Mas o resultado mais importante é que o treinamento de memória de trabalho não teve qualquer efeito sobre a aprendizagem da aritmética, quer seja no curto ou no médio prazo. Nem poderia. Quem trabalha seriamente com inteligência, sabe que o fator g não pode ser ensinado. Não existe mágica.
CONCLUSÕES
O resultados do estudo de Honoré e Noël (2017) mostram que o treinamento computadorizado de memória de trabalho não tem efeitos sequer sobre a própria memória de trabalho em pré-escolares. Que dirá sobre a aprendizagem da aritmética…

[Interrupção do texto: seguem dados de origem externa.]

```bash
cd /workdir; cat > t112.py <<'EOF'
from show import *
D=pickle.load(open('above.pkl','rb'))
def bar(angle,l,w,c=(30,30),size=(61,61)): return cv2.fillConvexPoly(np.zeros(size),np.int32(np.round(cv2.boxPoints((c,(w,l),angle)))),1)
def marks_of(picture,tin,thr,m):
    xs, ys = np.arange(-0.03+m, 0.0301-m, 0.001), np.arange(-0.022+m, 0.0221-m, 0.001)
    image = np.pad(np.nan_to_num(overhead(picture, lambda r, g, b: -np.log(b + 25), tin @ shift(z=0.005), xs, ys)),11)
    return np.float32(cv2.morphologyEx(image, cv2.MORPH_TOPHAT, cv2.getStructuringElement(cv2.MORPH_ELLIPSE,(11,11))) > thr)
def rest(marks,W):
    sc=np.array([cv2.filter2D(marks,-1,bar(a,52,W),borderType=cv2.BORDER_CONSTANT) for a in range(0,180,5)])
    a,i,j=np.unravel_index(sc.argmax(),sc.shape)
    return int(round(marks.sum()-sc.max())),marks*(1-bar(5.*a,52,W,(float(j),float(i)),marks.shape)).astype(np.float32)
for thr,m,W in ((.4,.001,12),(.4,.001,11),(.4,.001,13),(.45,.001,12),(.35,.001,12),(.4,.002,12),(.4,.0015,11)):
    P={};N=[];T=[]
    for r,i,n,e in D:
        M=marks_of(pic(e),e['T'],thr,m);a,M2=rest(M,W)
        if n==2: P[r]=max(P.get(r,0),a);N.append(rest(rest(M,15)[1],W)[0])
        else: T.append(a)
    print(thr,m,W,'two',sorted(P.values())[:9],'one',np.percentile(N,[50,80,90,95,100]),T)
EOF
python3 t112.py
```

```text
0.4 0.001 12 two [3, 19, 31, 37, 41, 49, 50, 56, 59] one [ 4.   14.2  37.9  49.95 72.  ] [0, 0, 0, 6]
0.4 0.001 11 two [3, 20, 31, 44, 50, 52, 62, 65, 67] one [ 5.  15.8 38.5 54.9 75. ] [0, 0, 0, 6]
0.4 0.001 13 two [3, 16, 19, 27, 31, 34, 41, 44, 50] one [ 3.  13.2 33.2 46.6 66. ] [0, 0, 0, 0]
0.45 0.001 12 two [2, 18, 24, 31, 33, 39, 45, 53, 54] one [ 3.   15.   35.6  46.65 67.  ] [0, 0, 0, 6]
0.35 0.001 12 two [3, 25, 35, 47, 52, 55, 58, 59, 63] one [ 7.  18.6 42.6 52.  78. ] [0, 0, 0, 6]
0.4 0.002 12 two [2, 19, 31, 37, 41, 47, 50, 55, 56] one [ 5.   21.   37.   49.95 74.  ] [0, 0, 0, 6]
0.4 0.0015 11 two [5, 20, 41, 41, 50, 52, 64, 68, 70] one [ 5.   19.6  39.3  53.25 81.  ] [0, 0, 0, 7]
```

Quer dizer então que eu não recomendo o uso de programas computadorizados? Ao contrário. Longe disso. Sou fã do computador, da internet etc. Acho que já mudou o mundo e vai mudar mais ainda. Só que programa de computador não faz mágica. Sou contra o uso bobo, mecânico dos programas de computadores. Aliás, nenhuma conduta clinica mecânica funciona. A clínica não se reduz a um algoritmo.
A coisa toda tem que fazer sentido para a criança. A criança precisa entender o que está fazendo e o que pode ganhar. A criança precisa se divertir. A mensagem é: “Aprender é divertido. Você pode aprender. Você pode aprender a gostar de aprender, apesar das dificuldades. Você dá conta!”
Hoje os programas de computador podem desempenhar papéis importantes em um programa mais amplo de intervenção, psicoterapeuticamente concebido. Podem auxiliar a motivar, a perder o medo, a compreender conceitos e procedimentos, a adquirir novas habilidades (inclusive de programação), a treinar e consolidar habilidades adquiridas, a se divertir etc. Precisamos aprender a usar esses programas de computador.
REFERÊNCIAS
Honoré, N., & Noël, M. P. (2017). Can working memory training improve preschoolers’ numerical abilities. Journal of Numerical Cognition, 3(2), 516-539.
Johnson, M. H. (2012). Executive fucntion and developmental disorders: the flip side of the coin. Trends in Cognitive Sciences, 16, 454-457.